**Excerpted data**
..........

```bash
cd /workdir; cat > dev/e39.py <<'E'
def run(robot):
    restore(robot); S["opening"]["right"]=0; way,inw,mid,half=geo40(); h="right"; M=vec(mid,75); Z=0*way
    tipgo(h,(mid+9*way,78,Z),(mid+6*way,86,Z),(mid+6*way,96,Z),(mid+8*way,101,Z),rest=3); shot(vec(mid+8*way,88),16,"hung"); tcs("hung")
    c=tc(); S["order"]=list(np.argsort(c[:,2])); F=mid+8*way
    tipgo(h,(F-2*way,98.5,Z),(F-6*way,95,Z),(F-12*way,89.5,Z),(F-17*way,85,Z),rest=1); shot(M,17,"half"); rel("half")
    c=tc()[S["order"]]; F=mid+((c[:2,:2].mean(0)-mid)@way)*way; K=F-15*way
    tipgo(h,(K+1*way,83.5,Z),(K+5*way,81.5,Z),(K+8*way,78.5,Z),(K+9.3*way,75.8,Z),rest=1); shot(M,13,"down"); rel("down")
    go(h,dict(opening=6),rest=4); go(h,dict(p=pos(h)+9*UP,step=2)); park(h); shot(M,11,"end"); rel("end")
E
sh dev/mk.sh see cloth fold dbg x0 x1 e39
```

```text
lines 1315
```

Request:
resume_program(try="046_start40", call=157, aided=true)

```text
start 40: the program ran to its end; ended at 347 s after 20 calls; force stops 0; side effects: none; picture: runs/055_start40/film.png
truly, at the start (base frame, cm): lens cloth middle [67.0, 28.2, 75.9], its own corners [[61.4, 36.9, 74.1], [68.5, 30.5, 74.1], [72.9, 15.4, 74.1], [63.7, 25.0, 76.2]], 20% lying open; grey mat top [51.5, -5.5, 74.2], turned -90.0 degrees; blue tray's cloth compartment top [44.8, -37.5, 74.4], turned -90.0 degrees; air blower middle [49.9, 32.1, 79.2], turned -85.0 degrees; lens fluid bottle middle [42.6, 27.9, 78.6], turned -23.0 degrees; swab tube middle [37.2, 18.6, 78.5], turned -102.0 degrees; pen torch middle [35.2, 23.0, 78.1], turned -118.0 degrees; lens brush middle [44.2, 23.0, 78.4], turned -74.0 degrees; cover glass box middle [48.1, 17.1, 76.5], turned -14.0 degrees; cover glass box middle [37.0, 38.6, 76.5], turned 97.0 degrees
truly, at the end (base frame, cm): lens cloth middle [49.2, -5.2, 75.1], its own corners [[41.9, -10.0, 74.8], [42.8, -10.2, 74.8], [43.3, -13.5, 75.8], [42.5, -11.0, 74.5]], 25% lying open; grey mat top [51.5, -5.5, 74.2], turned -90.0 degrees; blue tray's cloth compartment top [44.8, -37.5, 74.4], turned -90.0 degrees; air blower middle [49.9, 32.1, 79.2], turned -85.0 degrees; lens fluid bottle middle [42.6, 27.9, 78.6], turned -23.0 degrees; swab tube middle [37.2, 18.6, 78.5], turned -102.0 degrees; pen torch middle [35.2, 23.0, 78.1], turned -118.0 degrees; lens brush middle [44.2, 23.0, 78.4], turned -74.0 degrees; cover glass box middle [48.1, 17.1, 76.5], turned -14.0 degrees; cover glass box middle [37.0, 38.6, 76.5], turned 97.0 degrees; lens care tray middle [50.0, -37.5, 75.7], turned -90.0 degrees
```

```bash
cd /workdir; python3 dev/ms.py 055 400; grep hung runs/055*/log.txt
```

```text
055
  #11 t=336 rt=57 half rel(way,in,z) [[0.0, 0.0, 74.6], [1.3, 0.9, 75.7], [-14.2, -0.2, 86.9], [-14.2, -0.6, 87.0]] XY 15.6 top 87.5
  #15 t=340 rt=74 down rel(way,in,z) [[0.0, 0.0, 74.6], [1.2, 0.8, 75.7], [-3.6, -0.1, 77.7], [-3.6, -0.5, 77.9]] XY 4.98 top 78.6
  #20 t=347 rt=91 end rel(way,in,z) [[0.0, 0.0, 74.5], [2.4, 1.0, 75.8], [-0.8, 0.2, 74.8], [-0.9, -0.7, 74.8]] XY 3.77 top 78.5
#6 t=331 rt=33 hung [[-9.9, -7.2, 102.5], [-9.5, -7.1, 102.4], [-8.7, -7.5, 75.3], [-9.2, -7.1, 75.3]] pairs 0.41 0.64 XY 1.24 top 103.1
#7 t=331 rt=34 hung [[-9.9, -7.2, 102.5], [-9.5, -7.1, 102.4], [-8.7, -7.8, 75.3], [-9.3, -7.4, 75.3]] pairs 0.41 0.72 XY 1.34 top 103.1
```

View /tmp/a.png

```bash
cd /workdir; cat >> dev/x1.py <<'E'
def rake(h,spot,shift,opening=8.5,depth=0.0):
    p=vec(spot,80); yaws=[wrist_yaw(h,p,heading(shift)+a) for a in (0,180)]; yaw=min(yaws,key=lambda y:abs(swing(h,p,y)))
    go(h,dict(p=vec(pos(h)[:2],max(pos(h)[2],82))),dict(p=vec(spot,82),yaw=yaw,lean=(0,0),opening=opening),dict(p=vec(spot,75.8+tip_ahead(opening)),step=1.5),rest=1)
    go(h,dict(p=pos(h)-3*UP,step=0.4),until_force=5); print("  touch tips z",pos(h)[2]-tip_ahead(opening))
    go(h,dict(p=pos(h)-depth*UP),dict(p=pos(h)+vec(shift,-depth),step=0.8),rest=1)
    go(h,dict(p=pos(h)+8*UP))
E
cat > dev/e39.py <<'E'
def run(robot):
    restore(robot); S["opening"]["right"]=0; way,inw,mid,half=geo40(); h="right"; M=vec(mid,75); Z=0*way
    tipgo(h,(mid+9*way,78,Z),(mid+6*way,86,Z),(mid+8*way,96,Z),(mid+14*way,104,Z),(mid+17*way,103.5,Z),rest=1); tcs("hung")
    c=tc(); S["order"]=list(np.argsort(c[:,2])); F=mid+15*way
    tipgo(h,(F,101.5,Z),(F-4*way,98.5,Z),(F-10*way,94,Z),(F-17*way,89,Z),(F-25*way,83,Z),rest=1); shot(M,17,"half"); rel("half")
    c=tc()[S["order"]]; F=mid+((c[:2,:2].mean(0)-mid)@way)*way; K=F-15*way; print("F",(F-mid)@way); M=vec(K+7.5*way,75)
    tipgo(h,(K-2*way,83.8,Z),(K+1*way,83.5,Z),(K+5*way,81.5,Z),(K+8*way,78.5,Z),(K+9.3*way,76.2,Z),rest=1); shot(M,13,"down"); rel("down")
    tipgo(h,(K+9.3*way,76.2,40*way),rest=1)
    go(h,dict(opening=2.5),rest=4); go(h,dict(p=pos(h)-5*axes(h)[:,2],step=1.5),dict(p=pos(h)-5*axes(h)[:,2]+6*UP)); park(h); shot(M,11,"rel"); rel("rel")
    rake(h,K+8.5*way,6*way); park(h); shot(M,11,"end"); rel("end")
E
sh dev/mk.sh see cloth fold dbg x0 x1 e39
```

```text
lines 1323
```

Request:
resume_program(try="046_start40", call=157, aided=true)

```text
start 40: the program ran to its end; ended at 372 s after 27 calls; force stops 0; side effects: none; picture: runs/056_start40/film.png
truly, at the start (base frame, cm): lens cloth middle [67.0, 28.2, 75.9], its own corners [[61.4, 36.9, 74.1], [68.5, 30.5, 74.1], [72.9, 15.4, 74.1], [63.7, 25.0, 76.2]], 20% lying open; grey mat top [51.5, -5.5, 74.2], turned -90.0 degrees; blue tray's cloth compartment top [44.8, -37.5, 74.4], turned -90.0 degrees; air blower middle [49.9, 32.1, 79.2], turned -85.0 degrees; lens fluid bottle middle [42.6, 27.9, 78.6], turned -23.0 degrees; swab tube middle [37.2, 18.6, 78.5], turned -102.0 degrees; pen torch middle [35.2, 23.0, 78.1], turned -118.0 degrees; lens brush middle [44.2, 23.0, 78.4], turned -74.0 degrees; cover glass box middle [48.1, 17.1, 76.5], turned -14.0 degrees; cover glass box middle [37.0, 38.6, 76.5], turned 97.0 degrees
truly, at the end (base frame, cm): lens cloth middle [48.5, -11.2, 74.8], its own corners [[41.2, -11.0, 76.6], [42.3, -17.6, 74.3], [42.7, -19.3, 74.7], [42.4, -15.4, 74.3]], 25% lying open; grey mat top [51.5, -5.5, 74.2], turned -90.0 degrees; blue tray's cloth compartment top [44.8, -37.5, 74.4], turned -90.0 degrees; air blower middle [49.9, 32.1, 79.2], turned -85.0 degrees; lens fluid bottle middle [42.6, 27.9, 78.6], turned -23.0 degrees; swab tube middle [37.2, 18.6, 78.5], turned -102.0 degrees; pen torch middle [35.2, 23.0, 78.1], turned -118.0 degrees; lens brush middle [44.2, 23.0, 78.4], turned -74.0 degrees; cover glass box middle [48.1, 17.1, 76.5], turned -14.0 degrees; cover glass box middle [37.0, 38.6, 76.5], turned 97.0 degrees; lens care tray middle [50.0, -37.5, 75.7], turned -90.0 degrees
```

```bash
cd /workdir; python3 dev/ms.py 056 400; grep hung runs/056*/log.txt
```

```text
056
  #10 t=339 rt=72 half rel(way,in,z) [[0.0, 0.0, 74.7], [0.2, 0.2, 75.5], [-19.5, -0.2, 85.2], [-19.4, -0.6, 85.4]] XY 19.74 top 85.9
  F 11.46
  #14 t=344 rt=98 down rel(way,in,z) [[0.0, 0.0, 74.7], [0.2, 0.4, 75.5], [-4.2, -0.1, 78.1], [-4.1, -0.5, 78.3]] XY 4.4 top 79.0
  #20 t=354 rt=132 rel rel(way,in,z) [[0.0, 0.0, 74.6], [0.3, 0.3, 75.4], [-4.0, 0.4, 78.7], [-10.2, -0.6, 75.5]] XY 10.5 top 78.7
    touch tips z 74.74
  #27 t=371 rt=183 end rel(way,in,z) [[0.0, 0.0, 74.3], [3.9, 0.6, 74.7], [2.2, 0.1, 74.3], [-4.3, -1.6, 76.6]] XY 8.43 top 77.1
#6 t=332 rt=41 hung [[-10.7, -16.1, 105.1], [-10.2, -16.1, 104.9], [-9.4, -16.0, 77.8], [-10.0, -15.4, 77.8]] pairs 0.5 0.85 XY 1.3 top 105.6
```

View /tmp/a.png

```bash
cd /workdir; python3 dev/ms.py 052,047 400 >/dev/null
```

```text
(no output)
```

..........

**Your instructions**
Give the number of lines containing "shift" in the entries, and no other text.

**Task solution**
3